He did, however, corroborate Jones’s more significant assertions. Colebrooke read the Veda as a negative authority. It did not so much relate what the Aryans were like as what they were not like: modern Hindus. All the abuses of modern Hinduism were absent from Vedic religion. There were no blood sacrifices (Colebrooke 1805: 437–78). The numerous gods of modern cultic practice could be reduced to the three major Vedic deities and these were ultimately manifestations of one supreme god (Colebrooke 1805: 395). Just as Aryan religious rituals differed dramatically from those of modern India, so did its social practices (Colebrooke 1795: 209–19; Colebrooke 1798: 33-67).

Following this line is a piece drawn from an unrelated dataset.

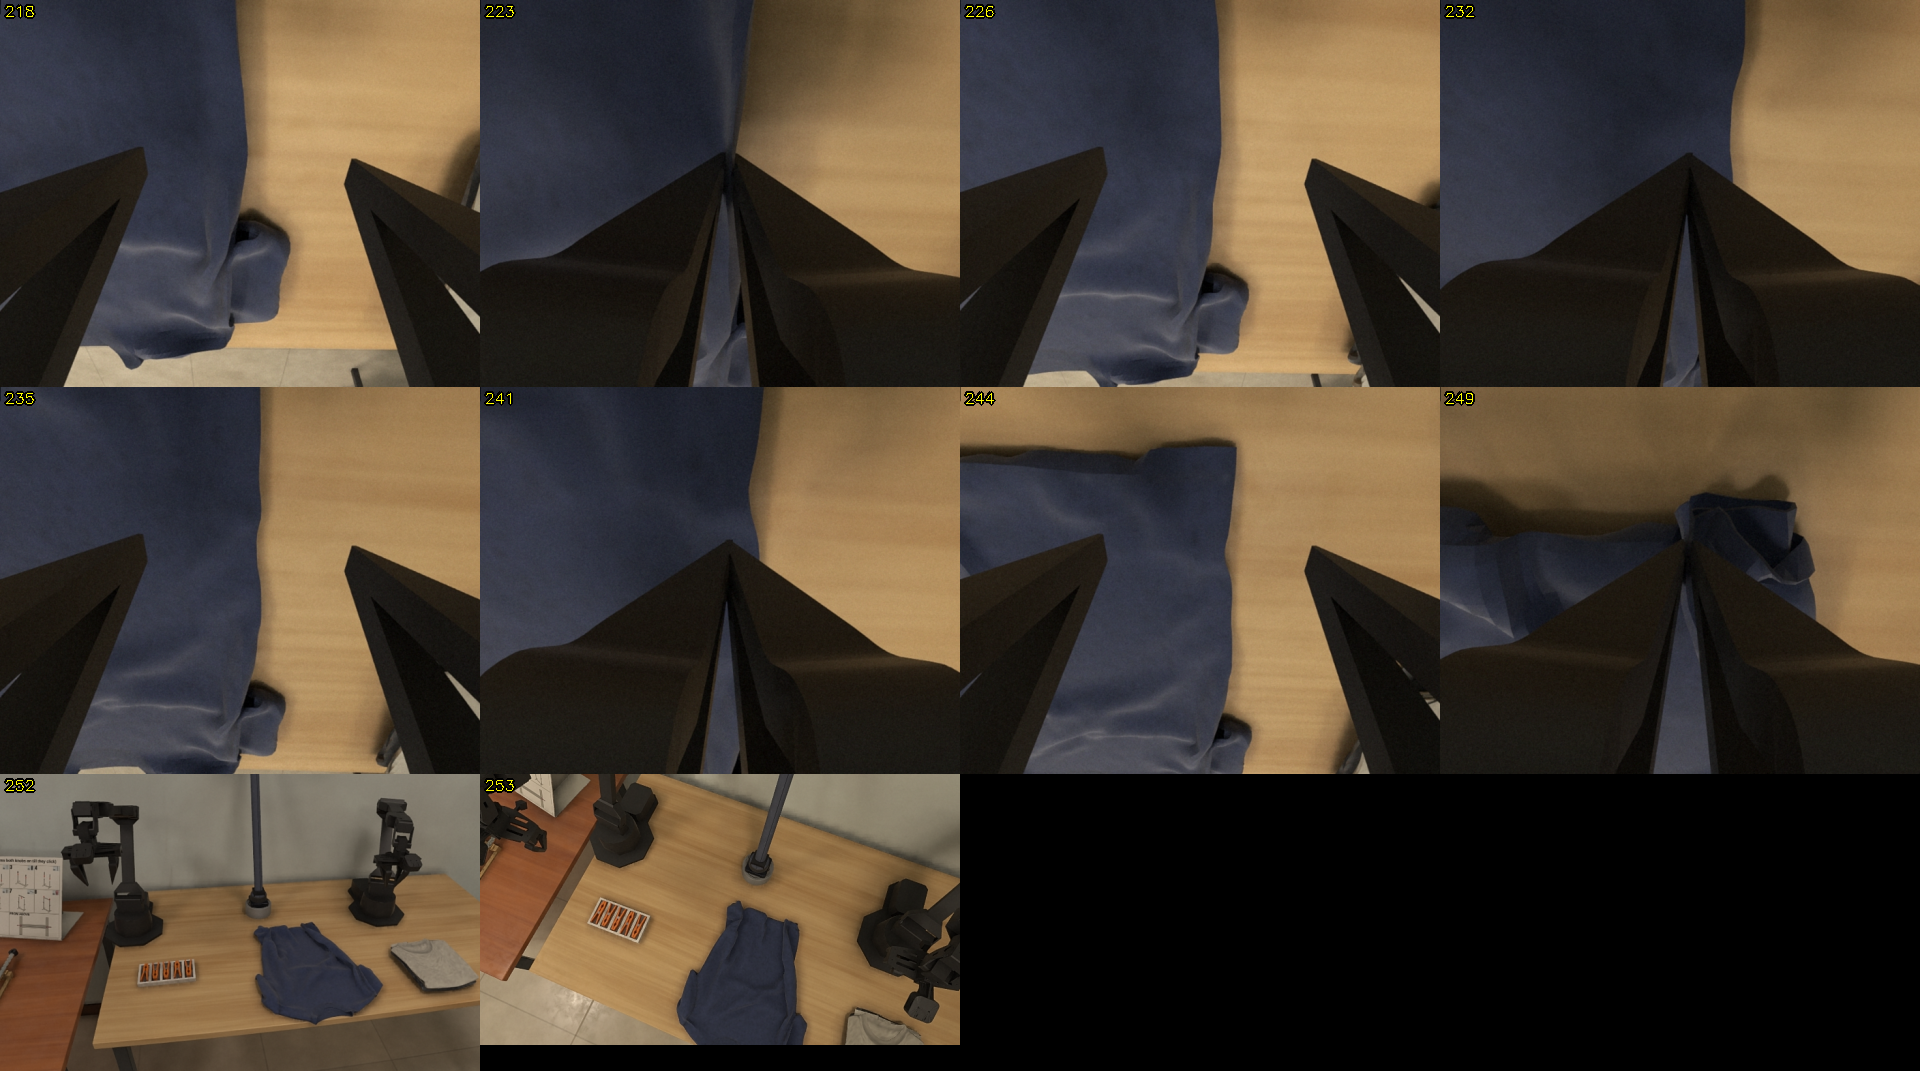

Colebrooke’s thesis, while evidently more informed and expert than that of the nonspecialist commentary, was remarkably similar to the Enlightenment discourse on the Aryans. It emphasized an ideal Vedic age whose religion had degenerated through superstition and clerical abuse. The monotheistic religion that Colebrooke discovered in the Vedas was no longer in use and had been superseded by polytheism and decadent ceremonies, founded on the Puranas or, even worse, the Tantras. Bloody sacrifices to Kalı had taken the place of the less sanguinary yajña, just as adoration of Krishna and Rama had succeeded the worship of elements and plants (Colebrooke 1805: 495-96). As Colebrooke would note in his essay “On the Religious Ceremonies of the Hindus,” modern Hinduism functioned as a misunderstanding of ancient texts (Colebrooke 1802: 229–31). Rituals such as satı were not part of the authentic scriptural tradition (Colebrooke 1785: 109–19). Colebrooke also found discrepancies between the ancient texts and contemporary practice with reference to caste exclusionary practices. David Kopf has characterized the Jones-Colebrooke depiction of the Aryans in the following terms: they “were thought to have been outgoing and non-mystical. They were pictured as a robust, beef-eating, socially egalitarian society” (Kopf 1969: 41). These Aryans believed in one God, did not practice satı or idolatry, and did not adhere to caste regulations. They were in no way similar to modern Hindus.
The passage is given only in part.